Wednesday, June 29, 2011

Lalalalala... I Can't Hear You!

Wednesday, 1:45 P.M:
Sensible Sherry: "So, that's that. If this spring's financial fiascos weren't a wake-up call, this week's fiscal emergencies surely were. The broken rider lawnmower (irrepairable), the car air conditioning (estimated fix of $600-$1,200) and the house's central air (replacement totaling $2,500)? You need to make some significant changes in your life."

Stupid Sherry:
"Yes, yes, you're right. I will change my lifestyle right now. I will start by playing the lottery every day and by switching to Natural Light beer."

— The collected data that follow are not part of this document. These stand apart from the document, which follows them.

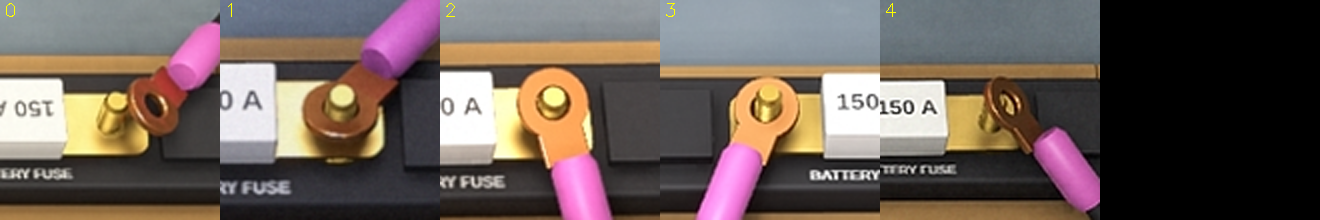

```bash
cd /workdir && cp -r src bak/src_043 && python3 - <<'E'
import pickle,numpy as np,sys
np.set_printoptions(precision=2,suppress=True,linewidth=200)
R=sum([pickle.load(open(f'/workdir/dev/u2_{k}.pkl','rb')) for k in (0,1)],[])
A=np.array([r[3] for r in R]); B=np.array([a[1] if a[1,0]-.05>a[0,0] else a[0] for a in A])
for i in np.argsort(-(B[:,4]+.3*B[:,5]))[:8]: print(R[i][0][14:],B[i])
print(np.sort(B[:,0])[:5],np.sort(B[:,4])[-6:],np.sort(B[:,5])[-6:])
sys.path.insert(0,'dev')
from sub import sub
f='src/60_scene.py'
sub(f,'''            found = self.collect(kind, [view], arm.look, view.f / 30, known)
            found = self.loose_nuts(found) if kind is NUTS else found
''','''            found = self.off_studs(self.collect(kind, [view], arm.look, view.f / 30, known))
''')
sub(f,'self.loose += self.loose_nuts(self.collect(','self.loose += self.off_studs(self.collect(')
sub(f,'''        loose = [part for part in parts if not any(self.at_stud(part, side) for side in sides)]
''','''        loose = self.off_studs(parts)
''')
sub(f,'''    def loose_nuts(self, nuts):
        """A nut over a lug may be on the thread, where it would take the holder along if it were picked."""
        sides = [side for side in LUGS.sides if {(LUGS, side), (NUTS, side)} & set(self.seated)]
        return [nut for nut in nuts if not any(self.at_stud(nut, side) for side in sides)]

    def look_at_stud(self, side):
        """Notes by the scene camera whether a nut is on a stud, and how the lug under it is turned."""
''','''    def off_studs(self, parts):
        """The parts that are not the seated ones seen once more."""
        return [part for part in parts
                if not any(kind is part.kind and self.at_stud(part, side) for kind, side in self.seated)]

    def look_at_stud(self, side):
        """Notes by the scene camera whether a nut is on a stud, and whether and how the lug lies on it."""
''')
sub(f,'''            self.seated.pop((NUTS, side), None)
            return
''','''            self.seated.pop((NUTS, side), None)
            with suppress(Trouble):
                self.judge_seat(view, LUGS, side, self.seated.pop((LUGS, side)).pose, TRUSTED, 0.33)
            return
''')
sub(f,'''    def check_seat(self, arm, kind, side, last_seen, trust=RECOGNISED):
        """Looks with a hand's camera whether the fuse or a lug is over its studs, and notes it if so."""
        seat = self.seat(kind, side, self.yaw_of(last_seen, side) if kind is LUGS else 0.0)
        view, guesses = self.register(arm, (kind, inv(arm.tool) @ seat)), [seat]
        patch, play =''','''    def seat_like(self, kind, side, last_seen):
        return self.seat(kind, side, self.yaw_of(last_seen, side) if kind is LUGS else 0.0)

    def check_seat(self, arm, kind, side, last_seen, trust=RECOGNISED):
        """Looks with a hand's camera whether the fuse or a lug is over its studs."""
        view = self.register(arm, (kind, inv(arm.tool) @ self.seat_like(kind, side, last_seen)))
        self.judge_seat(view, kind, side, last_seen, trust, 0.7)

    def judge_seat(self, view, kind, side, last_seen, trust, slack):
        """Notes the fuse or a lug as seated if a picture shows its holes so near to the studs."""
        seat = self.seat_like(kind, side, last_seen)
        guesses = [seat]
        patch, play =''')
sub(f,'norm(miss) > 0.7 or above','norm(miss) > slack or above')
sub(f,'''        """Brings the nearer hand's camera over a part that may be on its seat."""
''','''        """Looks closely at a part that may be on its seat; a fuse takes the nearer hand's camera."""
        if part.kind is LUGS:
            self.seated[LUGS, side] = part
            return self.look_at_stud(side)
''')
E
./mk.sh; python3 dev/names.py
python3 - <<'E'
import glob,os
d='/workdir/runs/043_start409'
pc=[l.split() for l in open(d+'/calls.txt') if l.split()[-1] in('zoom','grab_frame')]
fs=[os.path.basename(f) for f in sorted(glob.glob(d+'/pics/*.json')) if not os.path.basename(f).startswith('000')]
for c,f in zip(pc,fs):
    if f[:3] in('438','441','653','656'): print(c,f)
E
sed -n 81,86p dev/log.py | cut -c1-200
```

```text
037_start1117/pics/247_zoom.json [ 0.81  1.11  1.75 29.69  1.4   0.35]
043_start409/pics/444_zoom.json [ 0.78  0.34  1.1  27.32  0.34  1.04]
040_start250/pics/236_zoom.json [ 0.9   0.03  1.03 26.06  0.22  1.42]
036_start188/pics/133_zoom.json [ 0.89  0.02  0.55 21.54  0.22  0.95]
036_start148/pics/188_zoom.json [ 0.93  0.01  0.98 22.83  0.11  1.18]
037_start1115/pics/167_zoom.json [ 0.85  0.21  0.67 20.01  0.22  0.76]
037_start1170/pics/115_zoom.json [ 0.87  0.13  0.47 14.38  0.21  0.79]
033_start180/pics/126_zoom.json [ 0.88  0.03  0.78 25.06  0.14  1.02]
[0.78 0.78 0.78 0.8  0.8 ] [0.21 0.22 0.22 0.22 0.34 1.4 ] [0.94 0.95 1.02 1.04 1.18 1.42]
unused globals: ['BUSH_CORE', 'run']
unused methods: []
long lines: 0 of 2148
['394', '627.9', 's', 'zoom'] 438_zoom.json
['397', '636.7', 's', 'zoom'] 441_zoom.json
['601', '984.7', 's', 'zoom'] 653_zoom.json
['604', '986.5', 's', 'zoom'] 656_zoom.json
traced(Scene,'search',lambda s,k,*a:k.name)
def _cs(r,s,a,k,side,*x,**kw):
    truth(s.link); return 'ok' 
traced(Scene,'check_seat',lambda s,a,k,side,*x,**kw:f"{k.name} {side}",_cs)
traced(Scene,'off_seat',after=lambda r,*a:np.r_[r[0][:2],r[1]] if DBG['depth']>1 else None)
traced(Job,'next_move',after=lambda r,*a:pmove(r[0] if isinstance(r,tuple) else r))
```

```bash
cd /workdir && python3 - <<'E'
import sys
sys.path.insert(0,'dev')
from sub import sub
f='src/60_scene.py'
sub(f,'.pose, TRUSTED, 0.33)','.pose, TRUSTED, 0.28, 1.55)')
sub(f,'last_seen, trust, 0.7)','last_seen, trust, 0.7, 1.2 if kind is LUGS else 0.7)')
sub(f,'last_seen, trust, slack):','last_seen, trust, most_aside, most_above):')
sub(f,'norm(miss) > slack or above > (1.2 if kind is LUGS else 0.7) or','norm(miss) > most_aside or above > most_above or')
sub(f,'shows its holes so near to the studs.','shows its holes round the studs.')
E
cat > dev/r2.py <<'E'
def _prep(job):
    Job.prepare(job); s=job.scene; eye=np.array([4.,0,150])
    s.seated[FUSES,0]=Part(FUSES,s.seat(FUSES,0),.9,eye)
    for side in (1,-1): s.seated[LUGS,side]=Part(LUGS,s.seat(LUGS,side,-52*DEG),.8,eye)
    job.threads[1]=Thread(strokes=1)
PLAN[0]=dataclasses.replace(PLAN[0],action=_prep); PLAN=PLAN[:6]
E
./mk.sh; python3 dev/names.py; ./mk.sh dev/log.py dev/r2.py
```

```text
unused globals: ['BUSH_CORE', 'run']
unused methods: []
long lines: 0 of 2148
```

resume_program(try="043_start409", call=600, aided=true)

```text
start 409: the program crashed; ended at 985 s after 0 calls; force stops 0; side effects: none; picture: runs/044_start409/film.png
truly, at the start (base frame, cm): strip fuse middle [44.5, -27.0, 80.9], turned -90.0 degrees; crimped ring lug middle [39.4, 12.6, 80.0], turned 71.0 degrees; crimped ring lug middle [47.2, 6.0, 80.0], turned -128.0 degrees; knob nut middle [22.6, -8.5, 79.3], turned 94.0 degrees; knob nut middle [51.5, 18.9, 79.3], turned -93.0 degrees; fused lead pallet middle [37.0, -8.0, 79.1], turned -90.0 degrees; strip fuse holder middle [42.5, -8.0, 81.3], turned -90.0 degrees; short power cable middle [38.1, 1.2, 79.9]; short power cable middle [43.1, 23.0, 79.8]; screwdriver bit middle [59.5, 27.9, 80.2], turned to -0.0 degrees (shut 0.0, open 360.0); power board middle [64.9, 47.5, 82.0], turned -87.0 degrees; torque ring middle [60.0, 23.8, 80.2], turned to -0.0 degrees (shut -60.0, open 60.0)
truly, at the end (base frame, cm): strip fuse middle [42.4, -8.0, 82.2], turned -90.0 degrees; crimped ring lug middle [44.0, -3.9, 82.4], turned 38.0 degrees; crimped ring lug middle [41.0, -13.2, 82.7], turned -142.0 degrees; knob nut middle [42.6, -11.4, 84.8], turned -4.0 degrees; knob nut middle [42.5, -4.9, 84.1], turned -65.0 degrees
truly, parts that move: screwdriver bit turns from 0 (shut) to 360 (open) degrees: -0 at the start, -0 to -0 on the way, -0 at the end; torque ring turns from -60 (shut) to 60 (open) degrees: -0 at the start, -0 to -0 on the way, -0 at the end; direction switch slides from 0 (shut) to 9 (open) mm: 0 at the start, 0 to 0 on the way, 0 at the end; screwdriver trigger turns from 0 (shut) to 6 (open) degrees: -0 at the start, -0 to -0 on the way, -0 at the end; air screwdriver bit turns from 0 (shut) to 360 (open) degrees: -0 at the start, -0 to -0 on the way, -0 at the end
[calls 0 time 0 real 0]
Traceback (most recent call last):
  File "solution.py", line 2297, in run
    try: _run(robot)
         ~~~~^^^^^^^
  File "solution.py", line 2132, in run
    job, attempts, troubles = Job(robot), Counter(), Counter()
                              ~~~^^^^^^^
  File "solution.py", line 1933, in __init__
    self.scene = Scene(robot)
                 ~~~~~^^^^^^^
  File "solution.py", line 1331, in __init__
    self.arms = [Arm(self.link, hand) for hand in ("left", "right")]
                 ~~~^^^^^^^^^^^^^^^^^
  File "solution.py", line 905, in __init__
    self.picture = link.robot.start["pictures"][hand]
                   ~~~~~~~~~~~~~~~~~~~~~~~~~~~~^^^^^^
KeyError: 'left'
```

Sensible Sherry (glaring):
"What I mean is truly tightening your pursestrings. No more eating out, no more vacations and no more spending a fourth of your weekly grocery bill on adult beverages."

Stupid Sherry:
"Wow. You are a tough taskmaster."

Sensible Sherry:
"I am. And from now on, you shall be my bitch."

2:15 P.M.
Sensible Sherry: "Um, excuse me? Is that you, clicking around on Orbitz.com?"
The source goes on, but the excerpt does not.